Clockwise from top left: Humboldt County Public Health COVID-19 press conference panelists Emergency Services Manager Ryan Derby, Public Health Director Sofia Pereira, County Health Officer Dr. Ian Hoffman, Joint Information Center spokesperson Meriah Miracle and North Coast State Sen. Mike McGuire.
During yesterday's Humboldt County Public Health COVID-19 press conference, Health Officer Ian Hoffman reiterated one message: If you've been waiting to receive a COVID-19 vaccine, now is the time to get it, especially with the rising cases of COVID variants.
"The first I'll say is that emerging evidence is very clear, the vaccines work extraordinarily well, they're extraordinarily safe and effective and they work against the variants — the variants that have been here and the variants that will very likely soon be here, and I am talking about the delta variant," Hoffman said.
While it is possible for vaccinated individuals to still get the virus, hospitalizations and deaths are extremely unlikely. Meanwhile, he said, unvaccinated individuals are 80 times more likely to get COVID-19.
Humboldt County has only seen a handful of delta cases but Hoffman said it's only a matter of time before Public Health begins to see the highly transmittable variant of concern account for a major of local cases based on past patterns with the alpha and gamma variants.
Mobile Vaccine Clinics
Public Health will continue to offer vaccine clinics to residents looking to get their vaccines, now with a greater push on mobile vaccine clinics in more rural areas.
State Sen. Mike McGuire, who was also on yesterday's panel, said that the state will be working with the county to hold more mobile vaccine clinics beginning on Friday, July 23, in Klamath and again on Saturday, July 24, during the Arcata Farmers market.
"What we know is that this needs to remain an all-hands-on-deck effort. State working with the county to ensure that we continue to increase our vaccination rate here on the North Coast," McGuire said. "In many North Coast counties, the overall vaccination rate is trending lower than the overall state rate. That's why you're going to see a continued focus on going out to where folks live, especially in rural California."
According to the California Department of Public Health, Humboldt County has 64 percent of residents eligible for a vaccine have received at least one dose.
Public Health Director Sofia Pereira said her department is working hard to offer more mobile vaccine clinics throughout the county, adding that residents may see the mobile vaccine clinic at mobile home parks, community centers and churches. (Those wishing to see the mobile vaccine schedule can look on the Myturn website or call the Joint Information Center.)
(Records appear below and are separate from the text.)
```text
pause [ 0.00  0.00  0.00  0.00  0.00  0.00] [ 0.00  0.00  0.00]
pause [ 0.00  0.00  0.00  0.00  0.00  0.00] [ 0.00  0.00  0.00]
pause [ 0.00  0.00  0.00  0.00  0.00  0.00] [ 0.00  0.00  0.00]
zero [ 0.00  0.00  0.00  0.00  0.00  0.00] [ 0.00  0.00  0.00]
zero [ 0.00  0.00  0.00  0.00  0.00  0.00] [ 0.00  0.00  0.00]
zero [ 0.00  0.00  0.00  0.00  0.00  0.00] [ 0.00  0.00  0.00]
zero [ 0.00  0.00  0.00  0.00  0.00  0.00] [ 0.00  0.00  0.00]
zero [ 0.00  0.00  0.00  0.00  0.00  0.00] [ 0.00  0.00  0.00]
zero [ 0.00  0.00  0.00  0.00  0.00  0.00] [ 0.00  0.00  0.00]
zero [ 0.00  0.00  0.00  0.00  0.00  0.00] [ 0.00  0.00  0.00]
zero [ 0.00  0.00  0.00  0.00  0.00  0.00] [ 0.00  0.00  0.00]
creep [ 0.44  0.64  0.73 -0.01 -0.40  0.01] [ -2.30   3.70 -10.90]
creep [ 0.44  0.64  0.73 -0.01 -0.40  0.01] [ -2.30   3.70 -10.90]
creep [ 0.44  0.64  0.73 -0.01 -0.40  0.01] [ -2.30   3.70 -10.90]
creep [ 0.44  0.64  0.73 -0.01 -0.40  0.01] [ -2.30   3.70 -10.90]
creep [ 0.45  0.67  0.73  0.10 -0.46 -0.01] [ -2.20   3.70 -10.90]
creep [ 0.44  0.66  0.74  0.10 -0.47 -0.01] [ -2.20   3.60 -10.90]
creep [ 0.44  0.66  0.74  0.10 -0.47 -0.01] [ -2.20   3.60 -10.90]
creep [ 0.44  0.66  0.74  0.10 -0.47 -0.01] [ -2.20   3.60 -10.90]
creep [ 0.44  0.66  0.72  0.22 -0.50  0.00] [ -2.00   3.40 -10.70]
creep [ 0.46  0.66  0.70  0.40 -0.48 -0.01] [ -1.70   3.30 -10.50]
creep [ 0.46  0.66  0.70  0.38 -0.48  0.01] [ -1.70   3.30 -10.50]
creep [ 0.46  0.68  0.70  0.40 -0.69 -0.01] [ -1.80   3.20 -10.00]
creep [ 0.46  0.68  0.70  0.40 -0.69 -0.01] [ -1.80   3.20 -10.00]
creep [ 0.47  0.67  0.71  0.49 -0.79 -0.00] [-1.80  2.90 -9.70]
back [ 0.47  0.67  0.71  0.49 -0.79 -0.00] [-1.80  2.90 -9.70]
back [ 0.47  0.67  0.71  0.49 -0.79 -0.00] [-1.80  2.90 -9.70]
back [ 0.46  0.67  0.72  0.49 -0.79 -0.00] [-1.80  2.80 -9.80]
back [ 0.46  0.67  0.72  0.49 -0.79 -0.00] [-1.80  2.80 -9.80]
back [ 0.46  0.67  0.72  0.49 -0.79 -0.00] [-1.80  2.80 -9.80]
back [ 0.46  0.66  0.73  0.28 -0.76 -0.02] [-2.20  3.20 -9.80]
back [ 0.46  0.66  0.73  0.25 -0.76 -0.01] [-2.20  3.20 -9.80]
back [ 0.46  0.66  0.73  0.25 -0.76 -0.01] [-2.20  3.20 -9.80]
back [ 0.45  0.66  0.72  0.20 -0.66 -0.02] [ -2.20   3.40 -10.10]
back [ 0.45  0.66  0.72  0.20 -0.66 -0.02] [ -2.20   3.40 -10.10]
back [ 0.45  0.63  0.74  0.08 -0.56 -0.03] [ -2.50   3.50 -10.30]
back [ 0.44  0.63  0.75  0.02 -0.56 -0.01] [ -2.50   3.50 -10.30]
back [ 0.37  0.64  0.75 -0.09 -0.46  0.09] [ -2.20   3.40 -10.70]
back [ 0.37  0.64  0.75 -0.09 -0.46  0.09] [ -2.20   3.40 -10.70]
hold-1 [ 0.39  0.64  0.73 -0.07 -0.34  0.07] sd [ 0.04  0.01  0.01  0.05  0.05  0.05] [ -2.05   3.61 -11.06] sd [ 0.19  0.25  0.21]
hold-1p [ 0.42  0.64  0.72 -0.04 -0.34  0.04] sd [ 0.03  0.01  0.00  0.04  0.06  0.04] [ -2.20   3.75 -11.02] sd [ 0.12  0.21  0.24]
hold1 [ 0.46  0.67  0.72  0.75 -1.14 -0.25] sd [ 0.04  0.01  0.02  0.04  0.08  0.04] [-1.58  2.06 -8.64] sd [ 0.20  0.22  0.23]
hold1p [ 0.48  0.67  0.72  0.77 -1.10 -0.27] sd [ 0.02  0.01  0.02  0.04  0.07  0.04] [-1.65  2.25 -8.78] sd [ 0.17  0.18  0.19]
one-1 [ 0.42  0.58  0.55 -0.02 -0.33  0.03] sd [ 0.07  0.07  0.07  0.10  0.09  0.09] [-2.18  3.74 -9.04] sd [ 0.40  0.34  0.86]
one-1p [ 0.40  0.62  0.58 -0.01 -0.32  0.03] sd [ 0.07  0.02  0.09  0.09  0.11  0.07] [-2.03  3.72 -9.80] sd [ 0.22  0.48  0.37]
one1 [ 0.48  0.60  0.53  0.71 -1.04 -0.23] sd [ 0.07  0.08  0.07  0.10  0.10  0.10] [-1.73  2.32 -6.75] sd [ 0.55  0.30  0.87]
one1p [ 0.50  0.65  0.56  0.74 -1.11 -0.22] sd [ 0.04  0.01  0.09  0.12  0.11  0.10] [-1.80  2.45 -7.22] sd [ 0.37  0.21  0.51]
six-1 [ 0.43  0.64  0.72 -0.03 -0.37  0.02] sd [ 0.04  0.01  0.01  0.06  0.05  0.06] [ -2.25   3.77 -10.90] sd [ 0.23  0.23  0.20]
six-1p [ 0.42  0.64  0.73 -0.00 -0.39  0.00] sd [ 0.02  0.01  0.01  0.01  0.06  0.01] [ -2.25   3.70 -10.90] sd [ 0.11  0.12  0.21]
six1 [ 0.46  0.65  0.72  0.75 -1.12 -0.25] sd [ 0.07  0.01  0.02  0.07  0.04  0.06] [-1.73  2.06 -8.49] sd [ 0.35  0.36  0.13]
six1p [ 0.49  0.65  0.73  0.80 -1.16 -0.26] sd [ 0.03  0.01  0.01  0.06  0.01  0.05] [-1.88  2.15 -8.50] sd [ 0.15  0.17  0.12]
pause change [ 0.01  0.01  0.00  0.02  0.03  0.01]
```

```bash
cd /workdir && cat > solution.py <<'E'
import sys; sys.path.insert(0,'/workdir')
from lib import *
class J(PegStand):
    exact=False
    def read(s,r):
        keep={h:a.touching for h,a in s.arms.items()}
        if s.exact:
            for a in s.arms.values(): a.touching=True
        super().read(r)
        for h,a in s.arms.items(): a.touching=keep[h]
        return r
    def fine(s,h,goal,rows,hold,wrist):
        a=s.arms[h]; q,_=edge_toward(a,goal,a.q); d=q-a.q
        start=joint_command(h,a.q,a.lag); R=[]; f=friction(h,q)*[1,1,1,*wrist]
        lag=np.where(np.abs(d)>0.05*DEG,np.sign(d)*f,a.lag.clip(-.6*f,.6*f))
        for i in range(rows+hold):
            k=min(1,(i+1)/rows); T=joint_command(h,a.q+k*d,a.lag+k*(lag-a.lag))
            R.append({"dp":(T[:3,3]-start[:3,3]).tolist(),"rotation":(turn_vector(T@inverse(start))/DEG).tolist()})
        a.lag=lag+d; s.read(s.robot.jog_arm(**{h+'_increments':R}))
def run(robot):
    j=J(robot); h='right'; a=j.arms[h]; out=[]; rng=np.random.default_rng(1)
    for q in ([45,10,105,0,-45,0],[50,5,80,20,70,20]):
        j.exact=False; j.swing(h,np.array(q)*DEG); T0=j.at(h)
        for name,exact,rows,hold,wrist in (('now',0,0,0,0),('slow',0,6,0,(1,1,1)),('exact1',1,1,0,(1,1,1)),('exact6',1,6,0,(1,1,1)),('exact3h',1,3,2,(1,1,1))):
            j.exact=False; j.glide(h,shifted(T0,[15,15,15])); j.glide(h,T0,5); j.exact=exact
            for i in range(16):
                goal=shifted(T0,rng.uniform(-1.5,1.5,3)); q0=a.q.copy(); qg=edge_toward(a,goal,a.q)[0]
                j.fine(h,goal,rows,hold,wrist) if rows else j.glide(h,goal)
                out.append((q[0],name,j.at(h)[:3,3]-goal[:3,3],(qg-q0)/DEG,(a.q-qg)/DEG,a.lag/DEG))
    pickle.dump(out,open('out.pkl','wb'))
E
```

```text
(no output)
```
McGuire added that the state is budgeting over $357 million in the next year for immunization grants that will assist public health agencies with vaccine rollout.
"While we are seeing great improvement in COVID infection numbers, this is far from over, and especially as we head into fall and winter it is up to all of us to be able to get as many folks vaccinated as possible and that means the state needs to put money on the table to be able to help Dr. Hoffman, director Pereira get folks vaccinated and make it as easy as possible," McGuire said.
Demobilization of OES
Pereira and Office of Emergency Services manager Ryan Derby gave a brief update of the demobilization of the OES, stating that the office will be scaling down to a departmental effort instead of a countywide effort.
The Humboldt County Sheriff's OES will no longer oversee the county's COVID-19 response, which will now be supervised by Public Health.
Pereira said the changes will be seen internally through staff changes but to the general public the Joint Information Center will continue to provide daily updates, social media outreach and will continue to answer any COVID-19 questions through the JIC's COVID information line (441-5000).
"We feel that we've been able to stabilize the (COVID-19) response structure to a point where we can hand the torch over to DHHS and Public Health in a way that they will be able to sustain the same level of services and the same level of response that we've seen for the past 15 months," Derby said. "What that doesn't mean is that COVID is over. By no means is it over, there is still a lot of work to be done, a lot of vaccination that needs to go out into the community, ongoing testing and then the whole recovery aspect that's likely going to last years."